At the project layer, an entry selects a source path/module. The selected
entry module then provides a startup function that must satisfy the
configured Platform's startup contract.
# Compile and execute
spore run <file> # compile and execute (tree-walk interpreter)
spore run --json <file> # output result as JSON
# Type-checking
spore check <file...> # type-check one or more files
spore check --verbose <file> # show inferred types, costs, capabilities
spore check --json <file> # output diagnostics as JSON
spore check --deny-warnings <file> # treat warnings as errors
# Formatting
spore format <file> # format source in-place (alias: spore fmt)
spore format --check <file> # check if file is formatted (exit 1 if not)

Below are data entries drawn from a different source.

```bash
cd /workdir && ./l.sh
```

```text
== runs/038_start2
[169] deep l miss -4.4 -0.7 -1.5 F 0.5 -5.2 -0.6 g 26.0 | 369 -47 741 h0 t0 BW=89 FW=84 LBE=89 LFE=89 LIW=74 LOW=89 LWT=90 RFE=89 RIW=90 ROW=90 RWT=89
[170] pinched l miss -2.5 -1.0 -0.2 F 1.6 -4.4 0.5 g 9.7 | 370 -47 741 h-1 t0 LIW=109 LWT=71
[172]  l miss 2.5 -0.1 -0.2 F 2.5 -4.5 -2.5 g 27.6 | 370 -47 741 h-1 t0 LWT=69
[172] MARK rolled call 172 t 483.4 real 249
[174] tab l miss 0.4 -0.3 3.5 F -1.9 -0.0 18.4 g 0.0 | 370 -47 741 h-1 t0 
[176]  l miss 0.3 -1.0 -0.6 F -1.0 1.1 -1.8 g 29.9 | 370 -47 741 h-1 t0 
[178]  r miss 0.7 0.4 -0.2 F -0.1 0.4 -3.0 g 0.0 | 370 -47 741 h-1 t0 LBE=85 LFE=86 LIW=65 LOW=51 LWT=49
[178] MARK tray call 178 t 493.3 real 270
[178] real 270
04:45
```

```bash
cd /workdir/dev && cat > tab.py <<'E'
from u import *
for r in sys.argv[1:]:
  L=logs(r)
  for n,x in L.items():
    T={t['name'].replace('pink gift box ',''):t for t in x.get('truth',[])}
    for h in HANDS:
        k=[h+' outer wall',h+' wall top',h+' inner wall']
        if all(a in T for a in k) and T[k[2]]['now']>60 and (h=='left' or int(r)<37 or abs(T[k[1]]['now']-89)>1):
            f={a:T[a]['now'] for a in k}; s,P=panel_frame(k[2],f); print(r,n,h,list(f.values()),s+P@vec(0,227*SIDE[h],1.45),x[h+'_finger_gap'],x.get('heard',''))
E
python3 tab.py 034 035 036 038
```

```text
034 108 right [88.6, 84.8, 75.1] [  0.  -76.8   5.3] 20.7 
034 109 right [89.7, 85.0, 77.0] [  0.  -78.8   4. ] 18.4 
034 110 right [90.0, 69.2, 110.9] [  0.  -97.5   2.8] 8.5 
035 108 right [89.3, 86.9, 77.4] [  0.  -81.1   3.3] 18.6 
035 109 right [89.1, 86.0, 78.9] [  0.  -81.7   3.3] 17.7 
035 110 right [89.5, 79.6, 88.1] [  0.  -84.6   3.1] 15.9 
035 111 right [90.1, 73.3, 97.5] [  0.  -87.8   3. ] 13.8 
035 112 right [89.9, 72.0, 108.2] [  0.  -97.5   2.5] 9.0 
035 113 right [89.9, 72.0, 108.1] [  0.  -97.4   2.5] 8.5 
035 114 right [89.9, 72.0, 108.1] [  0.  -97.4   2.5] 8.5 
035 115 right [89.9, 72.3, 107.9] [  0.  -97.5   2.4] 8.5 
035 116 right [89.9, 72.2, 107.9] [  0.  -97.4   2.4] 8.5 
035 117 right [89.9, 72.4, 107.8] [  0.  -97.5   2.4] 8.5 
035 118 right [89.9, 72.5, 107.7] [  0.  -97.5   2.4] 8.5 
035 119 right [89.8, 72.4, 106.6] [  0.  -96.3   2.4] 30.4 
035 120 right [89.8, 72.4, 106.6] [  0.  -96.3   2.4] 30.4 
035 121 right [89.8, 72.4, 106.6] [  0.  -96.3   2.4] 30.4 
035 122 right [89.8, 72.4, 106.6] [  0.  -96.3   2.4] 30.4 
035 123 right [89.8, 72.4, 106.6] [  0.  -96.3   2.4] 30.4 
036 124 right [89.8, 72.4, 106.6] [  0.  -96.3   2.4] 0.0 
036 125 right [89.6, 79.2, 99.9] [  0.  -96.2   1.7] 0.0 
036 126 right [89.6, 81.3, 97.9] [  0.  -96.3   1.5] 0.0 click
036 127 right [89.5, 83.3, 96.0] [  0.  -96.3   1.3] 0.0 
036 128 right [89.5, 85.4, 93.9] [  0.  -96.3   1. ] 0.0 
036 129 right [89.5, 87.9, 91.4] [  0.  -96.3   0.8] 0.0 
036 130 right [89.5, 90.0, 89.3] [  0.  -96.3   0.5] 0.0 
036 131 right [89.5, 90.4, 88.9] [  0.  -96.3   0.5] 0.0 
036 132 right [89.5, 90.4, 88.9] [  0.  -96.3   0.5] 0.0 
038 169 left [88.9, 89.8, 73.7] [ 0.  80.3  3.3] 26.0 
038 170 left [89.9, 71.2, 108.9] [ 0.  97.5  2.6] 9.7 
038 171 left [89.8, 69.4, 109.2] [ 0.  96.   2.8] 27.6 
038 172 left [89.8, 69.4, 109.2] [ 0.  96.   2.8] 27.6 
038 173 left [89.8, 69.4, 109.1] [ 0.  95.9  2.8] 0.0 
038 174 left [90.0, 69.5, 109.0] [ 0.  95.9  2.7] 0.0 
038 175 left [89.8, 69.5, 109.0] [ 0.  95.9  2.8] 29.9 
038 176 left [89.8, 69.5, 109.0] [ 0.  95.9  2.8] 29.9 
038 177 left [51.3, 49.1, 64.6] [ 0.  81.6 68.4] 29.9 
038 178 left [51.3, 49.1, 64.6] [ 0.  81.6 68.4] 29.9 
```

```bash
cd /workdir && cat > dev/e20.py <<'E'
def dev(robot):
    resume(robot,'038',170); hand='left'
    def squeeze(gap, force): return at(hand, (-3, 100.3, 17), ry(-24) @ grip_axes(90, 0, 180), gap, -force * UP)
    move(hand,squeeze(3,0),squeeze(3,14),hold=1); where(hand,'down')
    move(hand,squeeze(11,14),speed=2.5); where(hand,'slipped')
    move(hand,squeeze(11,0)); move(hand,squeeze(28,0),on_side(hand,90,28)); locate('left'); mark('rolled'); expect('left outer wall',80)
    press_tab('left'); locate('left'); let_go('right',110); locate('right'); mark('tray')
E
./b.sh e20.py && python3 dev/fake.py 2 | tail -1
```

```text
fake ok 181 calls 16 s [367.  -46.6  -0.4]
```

spore format --diff <file> # show formatting diff without writing
# Hole reports
spore holes <file> # JSON hole report (types, bindings, candidates, DAG)
# Building
spore build <file> # compile without executing (interpreter mode)
# Watch mode
spore watch <file> # re-check on file changes
spore watch --json <file> # NDJSON events for IDE/Agent consumption
# Project scaffolding (PR #26 — may not yet be on main)
spore new <name> # create new project directory
spore new <name> --type package # project types: application (default), package, platform
spore init # initialize project in current directory
spore init --type package # specify project type
# Version / help
spore --version # print version
spore help # show usage
# Development (building the compiler itself)
cargo build # build the compiler
cargo test --all # run all tests
perform / handleSpore supports algebraic effects via perform and handle. Effects are dispatched at runtime and checked at compile time via the uses clause.
Multi-file compilation resolves import billing.invoice to src/billing/invoice.sp. The module dependency graph is validated for circular imports.
The spore-lsp binary provides IDE integration:
Cost budgets declared in signatures are verified by the compiler. Functions whose cost cannot be determined structurally receive a warning. The @unbounded annotation opts out of cost checking (contagious to callers).
When filling a ?name hole:
uses clause).errors_to_handle.List: len, head, tail, append, prepend, reverse, range, contains.
Higher-order: map, filter, fold, each.
String: string_length, split, trim, to_upper, to_lower, starts_with, ends_with, replace.
Math: abs, min, max, to_string.
IO: print, println, read_line.
Operators: +, -, *, /, %, ==, !=, <, <=, >, >=, &&, ||, !, |>, ?.
spawn/await/parallel_scope parse but do not execute.